Alright, look to your right-Sepia is the brick-faced spot that feels both inviting and just mysterious enough to make you want to peek inside. Now, you’d never guess, but this place started out in the 1890s as a print shop, not somewhere you’d expect to find a Michelin star, a killer wine list, or a spinach ravioli you might write home about. Fast-forward to 2007-restaurateur Emmanuel Nony and chef Andrew Zimmerman bring it back to life, but they keep the bones of the building intact. Inside, you’ll spot custom Art Nouveau tiles on the floor and old-school stemware on the tables-kind of like attending a black-tie event in a space that still keeps its work boots close.

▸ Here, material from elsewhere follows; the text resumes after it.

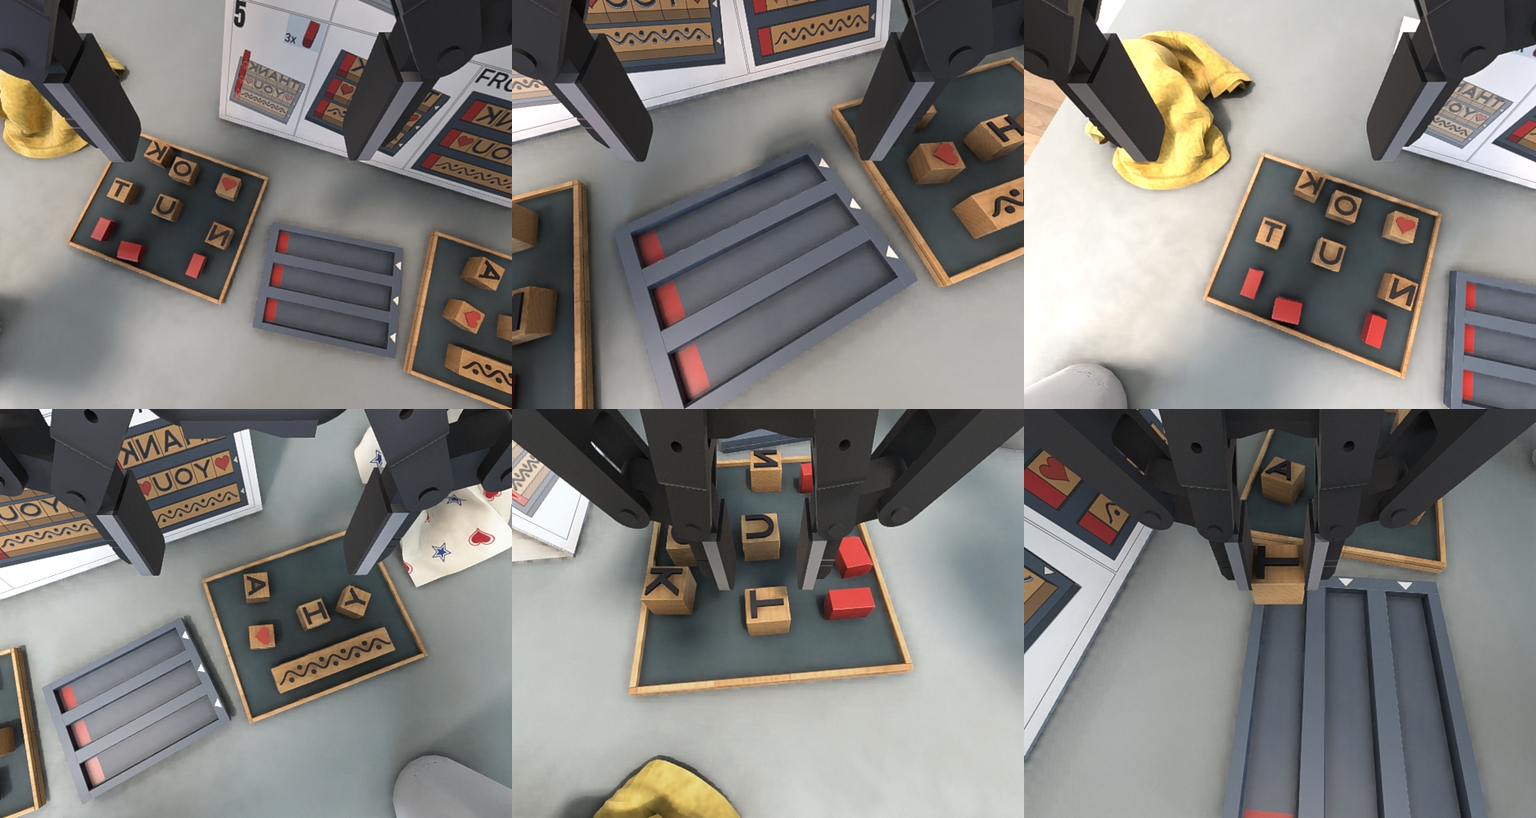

Sepia’s menu is technically called New American, which is industry speak for “comfort food meets artistically plated surprise.” Zimmerman’s got a thing for using whatever’s local and in season-even if “local” sometimes means a wild wine from Croatia, Hungary, or a Greek grape with a name you’ll probably mispronounce. Speaking of wine, there’s over 400 bottles, so if commitment issues strike, they also serve by the glass.
This spot’s racked up some serious praise: Michelin guide gave it a star year after year, and the James Beard folks put Zimmerman on their shortlist as one of the best. Honestly, you get the sense the staff is aiming for greatness, but they wouldn’t judge you for showing up in jeans-though the vintage interior might.